Concepts like “survivability” and “resilience” offer hope of coping mechanisms to returning veterans who undergo disturbing changes of behavior because of their wartime experiences. Whereas the idea that an individual’s response to trauma in warfare can be “prevented” prior to or immediately following the traumatic event seems suspiciously convenient for those who would bend science to a conservative vision of social policy. Ironically, in this scenario, support for the troops in the field does not translate into support for veterans at home.
In July 2000, I had occasion to interview Daniel King, Ph.D., head of the Behavioral Science Division of the VA’s National Center for PTSD. Dr. King is a quantitative psychologist. He and his team performed statistical analysis on data furnished by clinicians working with PTSD clients throughout the VA system.
One unexpected finding Dr. King had begun to notice around the time we were talking was a quantum leap in cases of “late-onset” PTSD. These were veterans, in their 50s like me, who were entering the VA system for the first time in the mid- to late 1990s.
In fact, the VA’s own surveys show that, of the vast majority of Vietnam veterans known to suffer from PTSD, less than one-fourth have ever benefited from VA-related services. Under the circumstances, it seems as if the increased burden in compensation payments that the VA is experiencing should have come as no surprise. Prior to its official recognition, moreover, PTSD was frequently referred to as “delayed stress,” while the prefix “post” in the current usage would seem to suggest, logically at least, that the syndrome’s appearance can’t be tied to a fixed time line.
In my own experience, PTSD is an insipid disease, one which I went to great lengths to deny in my own life for decades. Denial, in fact, was my biggest enemy, in the sense that I failed to grasp for years that PTSD, perhaps all mental illness, has a life of its own, and is not subject to conscious regulation like the normal ups and downs most people experience.

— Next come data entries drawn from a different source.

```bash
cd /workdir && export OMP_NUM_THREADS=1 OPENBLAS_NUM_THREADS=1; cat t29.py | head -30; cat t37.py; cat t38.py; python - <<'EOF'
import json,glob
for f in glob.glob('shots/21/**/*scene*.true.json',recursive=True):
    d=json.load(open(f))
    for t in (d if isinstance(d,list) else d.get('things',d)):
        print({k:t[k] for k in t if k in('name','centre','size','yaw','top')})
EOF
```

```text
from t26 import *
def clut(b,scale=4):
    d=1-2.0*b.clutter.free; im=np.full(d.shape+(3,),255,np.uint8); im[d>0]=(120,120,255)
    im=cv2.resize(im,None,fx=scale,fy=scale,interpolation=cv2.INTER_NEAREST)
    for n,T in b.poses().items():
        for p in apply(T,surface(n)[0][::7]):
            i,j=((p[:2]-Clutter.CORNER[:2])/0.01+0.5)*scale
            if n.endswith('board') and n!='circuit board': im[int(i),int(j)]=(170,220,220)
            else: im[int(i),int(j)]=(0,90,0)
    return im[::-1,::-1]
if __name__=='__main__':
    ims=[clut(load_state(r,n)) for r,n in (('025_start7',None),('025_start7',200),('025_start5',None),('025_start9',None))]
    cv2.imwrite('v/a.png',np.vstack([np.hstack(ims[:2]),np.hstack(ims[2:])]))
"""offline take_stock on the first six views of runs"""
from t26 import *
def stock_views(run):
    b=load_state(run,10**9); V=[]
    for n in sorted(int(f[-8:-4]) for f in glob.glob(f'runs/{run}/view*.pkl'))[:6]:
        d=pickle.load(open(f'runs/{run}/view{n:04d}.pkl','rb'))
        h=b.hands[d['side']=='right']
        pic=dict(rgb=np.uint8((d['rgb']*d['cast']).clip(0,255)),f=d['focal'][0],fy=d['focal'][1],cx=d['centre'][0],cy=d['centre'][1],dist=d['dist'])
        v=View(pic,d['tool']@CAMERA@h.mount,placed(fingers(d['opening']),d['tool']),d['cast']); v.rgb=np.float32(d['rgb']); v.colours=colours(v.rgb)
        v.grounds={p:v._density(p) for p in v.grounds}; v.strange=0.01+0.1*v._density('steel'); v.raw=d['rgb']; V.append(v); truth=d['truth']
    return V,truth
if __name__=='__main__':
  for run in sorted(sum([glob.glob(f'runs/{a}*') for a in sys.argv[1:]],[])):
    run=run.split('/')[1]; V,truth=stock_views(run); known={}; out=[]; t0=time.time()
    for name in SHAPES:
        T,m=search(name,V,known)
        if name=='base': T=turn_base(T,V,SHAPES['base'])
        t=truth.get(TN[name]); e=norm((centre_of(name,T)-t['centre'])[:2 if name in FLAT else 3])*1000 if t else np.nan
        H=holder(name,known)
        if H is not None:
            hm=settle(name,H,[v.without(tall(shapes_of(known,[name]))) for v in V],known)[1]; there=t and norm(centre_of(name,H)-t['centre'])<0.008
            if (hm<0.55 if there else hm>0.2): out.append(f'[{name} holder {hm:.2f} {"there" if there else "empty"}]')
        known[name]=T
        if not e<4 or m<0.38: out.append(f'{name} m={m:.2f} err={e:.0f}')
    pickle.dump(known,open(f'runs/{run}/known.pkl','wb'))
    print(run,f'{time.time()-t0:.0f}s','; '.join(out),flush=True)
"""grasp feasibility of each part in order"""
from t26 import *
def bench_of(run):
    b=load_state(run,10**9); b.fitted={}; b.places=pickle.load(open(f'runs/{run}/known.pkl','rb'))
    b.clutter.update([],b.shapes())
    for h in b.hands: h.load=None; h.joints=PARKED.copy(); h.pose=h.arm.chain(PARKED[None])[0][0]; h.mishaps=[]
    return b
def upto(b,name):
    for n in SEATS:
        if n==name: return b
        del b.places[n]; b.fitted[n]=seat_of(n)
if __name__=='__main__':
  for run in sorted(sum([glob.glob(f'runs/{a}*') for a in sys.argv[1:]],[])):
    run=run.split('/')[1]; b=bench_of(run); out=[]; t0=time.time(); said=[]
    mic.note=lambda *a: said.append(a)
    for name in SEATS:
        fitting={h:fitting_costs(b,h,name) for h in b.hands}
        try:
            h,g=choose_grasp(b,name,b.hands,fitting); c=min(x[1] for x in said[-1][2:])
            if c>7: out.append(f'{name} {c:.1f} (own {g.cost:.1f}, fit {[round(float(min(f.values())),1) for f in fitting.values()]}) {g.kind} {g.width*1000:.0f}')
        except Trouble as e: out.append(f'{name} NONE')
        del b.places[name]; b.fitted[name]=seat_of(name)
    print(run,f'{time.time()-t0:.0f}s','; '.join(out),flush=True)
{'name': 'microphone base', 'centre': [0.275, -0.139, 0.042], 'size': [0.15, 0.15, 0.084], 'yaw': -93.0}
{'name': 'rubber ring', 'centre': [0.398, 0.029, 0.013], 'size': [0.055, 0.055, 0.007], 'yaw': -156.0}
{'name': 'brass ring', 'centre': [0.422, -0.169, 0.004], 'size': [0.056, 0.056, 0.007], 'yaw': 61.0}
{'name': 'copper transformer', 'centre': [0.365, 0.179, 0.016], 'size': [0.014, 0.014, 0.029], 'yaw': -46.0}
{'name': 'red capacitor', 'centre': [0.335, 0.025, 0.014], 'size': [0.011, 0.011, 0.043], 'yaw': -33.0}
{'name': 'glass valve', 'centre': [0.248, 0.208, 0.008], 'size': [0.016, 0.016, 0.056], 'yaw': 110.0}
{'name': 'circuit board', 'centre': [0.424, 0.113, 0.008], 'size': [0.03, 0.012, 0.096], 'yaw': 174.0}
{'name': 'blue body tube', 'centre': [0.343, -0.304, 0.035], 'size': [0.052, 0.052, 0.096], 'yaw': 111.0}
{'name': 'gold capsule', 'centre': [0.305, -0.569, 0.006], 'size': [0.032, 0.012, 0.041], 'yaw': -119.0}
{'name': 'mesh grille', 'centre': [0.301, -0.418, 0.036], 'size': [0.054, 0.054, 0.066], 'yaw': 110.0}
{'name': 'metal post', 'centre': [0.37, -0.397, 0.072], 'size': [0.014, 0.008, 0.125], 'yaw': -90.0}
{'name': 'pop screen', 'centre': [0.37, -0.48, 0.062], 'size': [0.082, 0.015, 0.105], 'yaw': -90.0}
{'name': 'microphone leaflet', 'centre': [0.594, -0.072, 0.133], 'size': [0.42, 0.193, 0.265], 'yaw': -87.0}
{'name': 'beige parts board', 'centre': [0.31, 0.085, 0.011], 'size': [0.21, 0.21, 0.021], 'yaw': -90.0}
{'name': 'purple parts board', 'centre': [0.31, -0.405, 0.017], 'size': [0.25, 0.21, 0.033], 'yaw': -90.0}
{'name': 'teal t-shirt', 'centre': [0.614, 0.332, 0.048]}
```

When I realized that PTSD often controlled me, and not the other way around, I was able to finally confront my condition, and learn how to better cope with and manage my symptoms. Without the safety net provided by the VA, that would not have been possible.
Michael Uhl, Ph.D., a writer and a charter member of Veterans for Peace, lives in Walpole. He is also a member of the Disabled American Veterans. He led a combat intelligence team in Vietnam with the 11th Infantry.